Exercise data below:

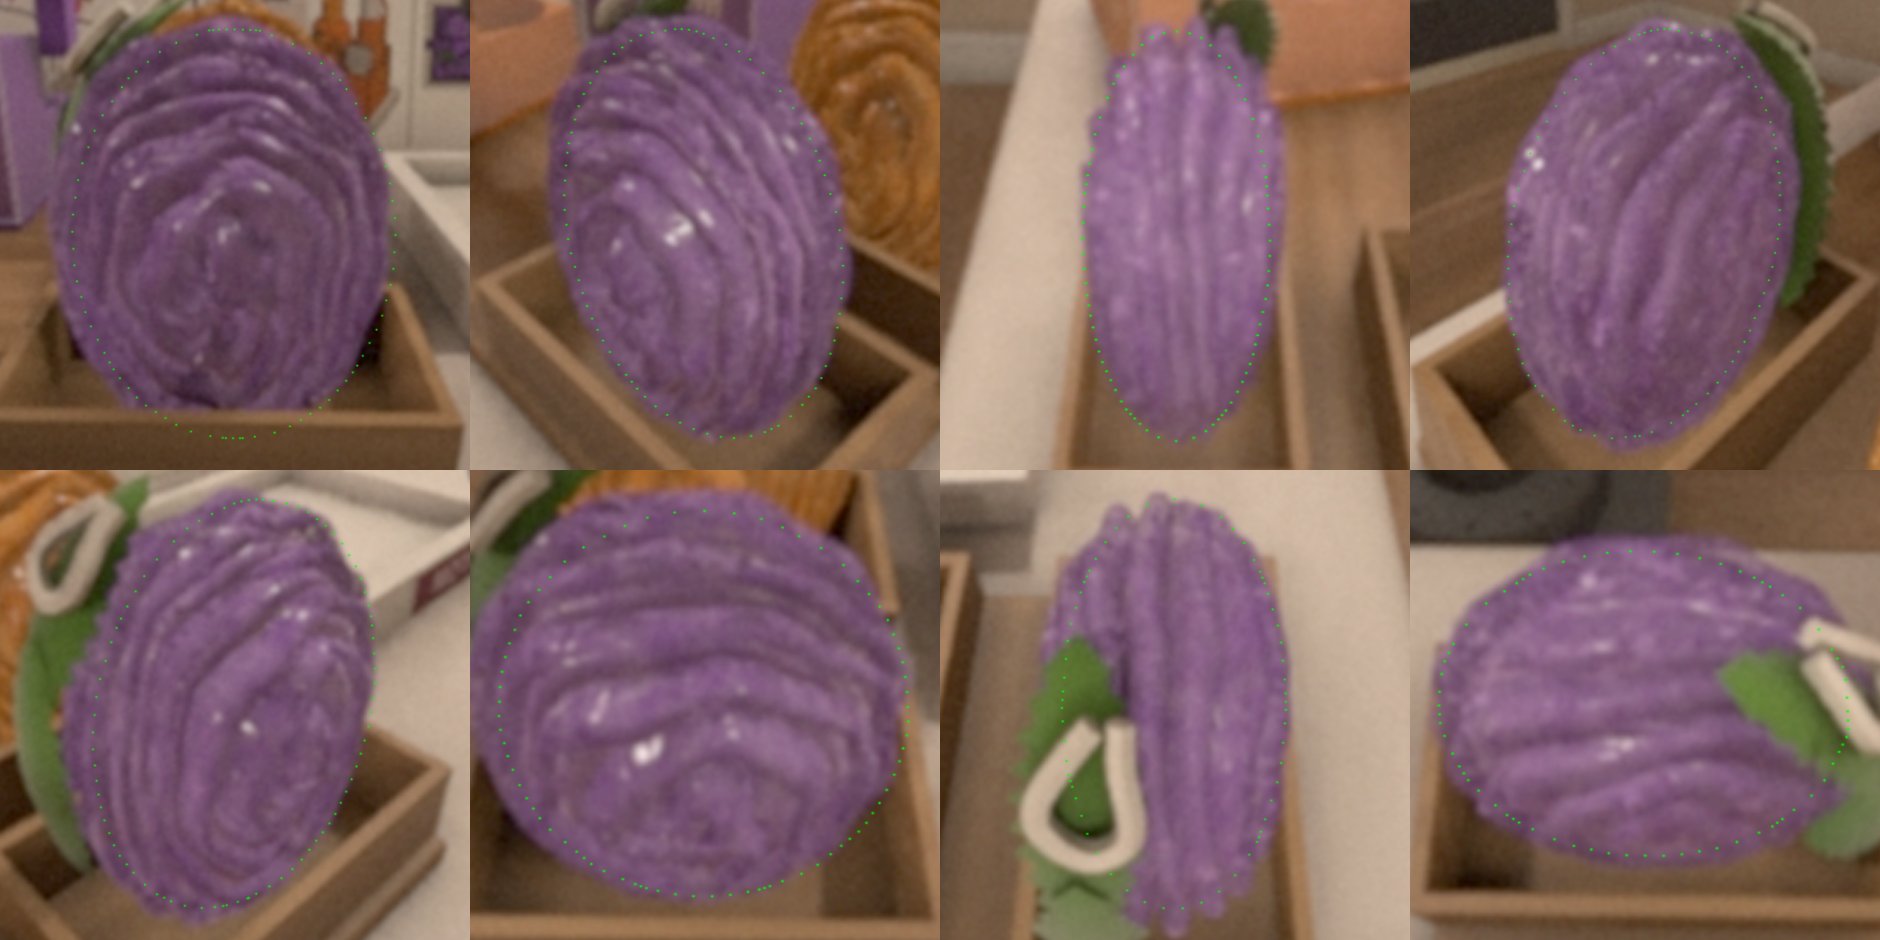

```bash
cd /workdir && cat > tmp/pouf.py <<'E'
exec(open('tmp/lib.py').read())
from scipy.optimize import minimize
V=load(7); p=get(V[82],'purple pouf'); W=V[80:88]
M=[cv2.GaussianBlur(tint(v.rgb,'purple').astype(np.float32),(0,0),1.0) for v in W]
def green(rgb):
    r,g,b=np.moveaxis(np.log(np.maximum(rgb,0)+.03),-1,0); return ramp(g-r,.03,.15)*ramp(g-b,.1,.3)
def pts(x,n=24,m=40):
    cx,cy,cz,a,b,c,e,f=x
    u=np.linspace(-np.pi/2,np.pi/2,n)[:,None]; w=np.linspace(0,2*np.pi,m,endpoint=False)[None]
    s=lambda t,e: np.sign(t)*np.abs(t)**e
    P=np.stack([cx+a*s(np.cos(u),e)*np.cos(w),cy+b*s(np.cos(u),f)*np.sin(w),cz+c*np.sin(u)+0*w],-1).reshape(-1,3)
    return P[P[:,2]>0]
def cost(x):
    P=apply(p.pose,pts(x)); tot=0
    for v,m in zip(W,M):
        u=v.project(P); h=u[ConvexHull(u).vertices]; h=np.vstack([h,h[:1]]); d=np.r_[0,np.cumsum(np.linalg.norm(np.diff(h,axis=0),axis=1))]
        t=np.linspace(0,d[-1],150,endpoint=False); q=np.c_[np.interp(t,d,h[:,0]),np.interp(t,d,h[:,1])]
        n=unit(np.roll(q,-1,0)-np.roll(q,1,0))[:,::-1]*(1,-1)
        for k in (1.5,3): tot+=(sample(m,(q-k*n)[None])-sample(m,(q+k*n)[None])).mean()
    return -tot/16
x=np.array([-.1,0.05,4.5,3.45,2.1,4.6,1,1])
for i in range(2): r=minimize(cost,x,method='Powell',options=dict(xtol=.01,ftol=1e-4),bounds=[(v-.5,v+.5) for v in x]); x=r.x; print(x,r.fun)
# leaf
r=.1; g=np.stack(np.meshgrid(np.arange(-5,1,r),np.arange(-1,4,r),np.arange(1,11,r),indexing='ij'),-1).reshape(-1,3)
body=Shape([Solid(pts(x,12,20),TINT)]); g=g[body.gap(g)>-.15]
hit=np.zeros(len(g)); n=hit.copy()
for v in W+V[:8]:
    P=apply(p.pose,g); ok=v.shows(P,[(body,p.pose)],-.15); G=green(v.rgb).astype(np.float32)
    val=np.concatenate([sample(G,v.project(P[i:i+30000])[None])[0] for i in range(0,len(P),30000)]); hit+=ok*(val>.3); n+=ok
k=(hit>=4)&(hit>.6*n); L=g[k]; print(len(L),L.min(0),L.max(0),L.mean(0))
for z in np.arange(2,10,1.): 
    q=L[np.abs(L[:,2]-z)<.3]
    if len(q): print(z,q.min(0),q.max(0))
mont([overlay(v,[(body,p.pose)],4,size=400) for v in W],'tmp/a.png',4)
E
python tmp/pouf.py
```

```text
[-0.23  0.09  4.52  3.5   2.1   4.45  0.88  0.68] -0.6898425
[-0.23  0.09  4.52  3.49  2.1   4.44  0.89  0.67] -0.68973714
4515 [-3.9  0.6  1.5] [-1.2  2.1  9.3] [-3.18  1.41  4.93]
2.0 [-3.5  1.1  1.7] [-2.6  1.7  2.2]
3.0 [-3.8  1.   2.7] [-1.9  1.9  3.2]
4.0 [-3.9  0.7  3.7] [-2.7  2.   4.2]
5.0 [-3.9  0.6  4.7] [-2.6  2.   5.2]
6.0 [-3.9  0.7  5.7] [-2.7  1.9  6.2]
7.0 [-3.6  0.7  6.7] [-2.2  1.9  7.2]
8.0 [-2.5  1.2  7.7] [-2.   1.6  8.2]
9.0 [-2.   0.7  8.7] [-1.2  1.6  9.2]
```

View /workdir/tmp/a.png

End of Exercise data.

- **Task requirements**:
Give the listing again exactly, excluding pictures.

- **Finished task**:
```bash
cd /workdir && cat > tmp/pouf.py <<'E'
exec(open('tmp/lib.py').read())
from scipy.optimize import minimize
V=load(7); p=get(V[82],'purple pouf'); W=V[80:88]
M=[cv2.GaussianBlur(tint(v.rgb,'purple').astype(np.float32),(0,0),1.0) for v in W]
def green(rgb):
    r,g,b=np.moveaxis(np.log(np.maximum(rgb,0)+.03),-1,0); return ramp(g-r,.03,.15)*ramp(g-b,.1,.3)
def pts(x,n=24,m=40):
    cx,cy,cz,a,b,c,e,f=x
    u=np.linspace(-np.pi/2,np.pi/2,n)[:,None]; w=np.linspace(0,2*np.pi,m,endpoint=False)[None]
    s=lambda t,e: np.sign(t)*np.abs(t)**e
    P=np.stack([cx+a*s(np.cos(u),e)*np.cos(w),cy+b*s(np.cos(u),f)*np.sin(w),cz+c*np.sin(u)+0*w],-1).reshape(-1,3)
    return P[P[:,2]>0]
def cost(x):
    P=apply(p.pose,pts(x)); tot=0
    for v,m in zip(W,M):
        u=v.project(P); h=u[ConvexHull(u).vertices]; h=np.vstack([h,h[:1]]); d=np.r_[0,np.cumsum(np.linalg.norm(np.diff(h,axis=0),axis=1))]
        t=np.linspace(0,d[-1],150,endpoint=False); q=np.c_[np.interp(t,d,h[:,0]),np.interp(t,d,h[:,1])]
        n=unit(np.roll(q,-1,0)-np.roll(q,1,0))[:,::-1]*(1,-1)
        for k in (1.5,3): tot+=(sample(m,(q-k*n)[None])-sample(m,(q+k*n)[None])).mean()
    return -tot/16
x=np.array([-.1,0.05,4.5,3.45,2.1,4.6,1,1])
for i in range(2): r=minimize(cost,x,method='Powell',options=dict(xtol=.01,ftol=1e-4),bounds=[(v-.5,v+.5) for v in x]); x=r.x; print(x,r.fun)
# leaf
r=.1; g=np.stack(np.meshgrid(np.arange(-5,1,r),np.arange(-1,4,r),np.arange(1,11,r),indexing='ij'),-1).reshape(-1,3)
body=Shape([Solid(pts(x,12,20),TINT)]); g=g[body.gap(g)>-.15]
hit=np.zeros(len(g)); n=hit.copy()
for v in W+V[:8]:
    P=apply(p.pose,g); ok=v.shows(P,[(body,p.pose)],-.15); G=green(v.rgb).astype(np.float32)
    val=np.concatenate([sample(G,v.project(P[i:i+30000])[None])[0] for i in range(0,len(P),30000)]); hit+=ok*(val>.3); n+=ok
k=(hit>=4)&(hit>.6*n); L=g[k]; print(len(L),L.min(0),L.max(0),L.mean(0))
for z in np.arange(2,10,1.): 
    q=L[np.abs(L[:,2]-z)<.3]
    if len(q): print(z,q.min(0),q.max(0))
mont([overlay(v,[(body,p.pose)],4,size=400) for v in W],'tmp/a.png',4)
E
python tmp/pouf.py
```

```text
[-0.23  0.09  4.52  3.5   2.1   4.45  0.88  0.68] -0.6898425
[-0.23  0.09  4.52  3.49  2.1   4.44  0.89  0.67] -0.68973714
4515 [-3.9  0.6  1.5] [-1.2  2.1  9.3] [-3.18  1.41  4.93]
2.0 [-3.5  1.1  1.7] [-2.6  1.7  2.2]
3.0 [-3.8  1.   2.7] [-1.9  1.9  3.2]
4.0 [-3.9  0.7  3.7] [-2.7  2.   4.2]
5.0 [-3.9  0.6  4.7] [-2.6  2.   5.2]
6.0 [-3.9  0.7  5.7] [-2.7  1.9  6.2]
7.0 [-3.6  0.7  6.7] [-2.2  1.9  7.2]
8.0 [-2.5  1.2  7.7] [-2.   1.6  8.2]
9.0 [-2.   0.7  8.7] [-1.2  1.6  9.2]
```

View /workdir/tmp/a.png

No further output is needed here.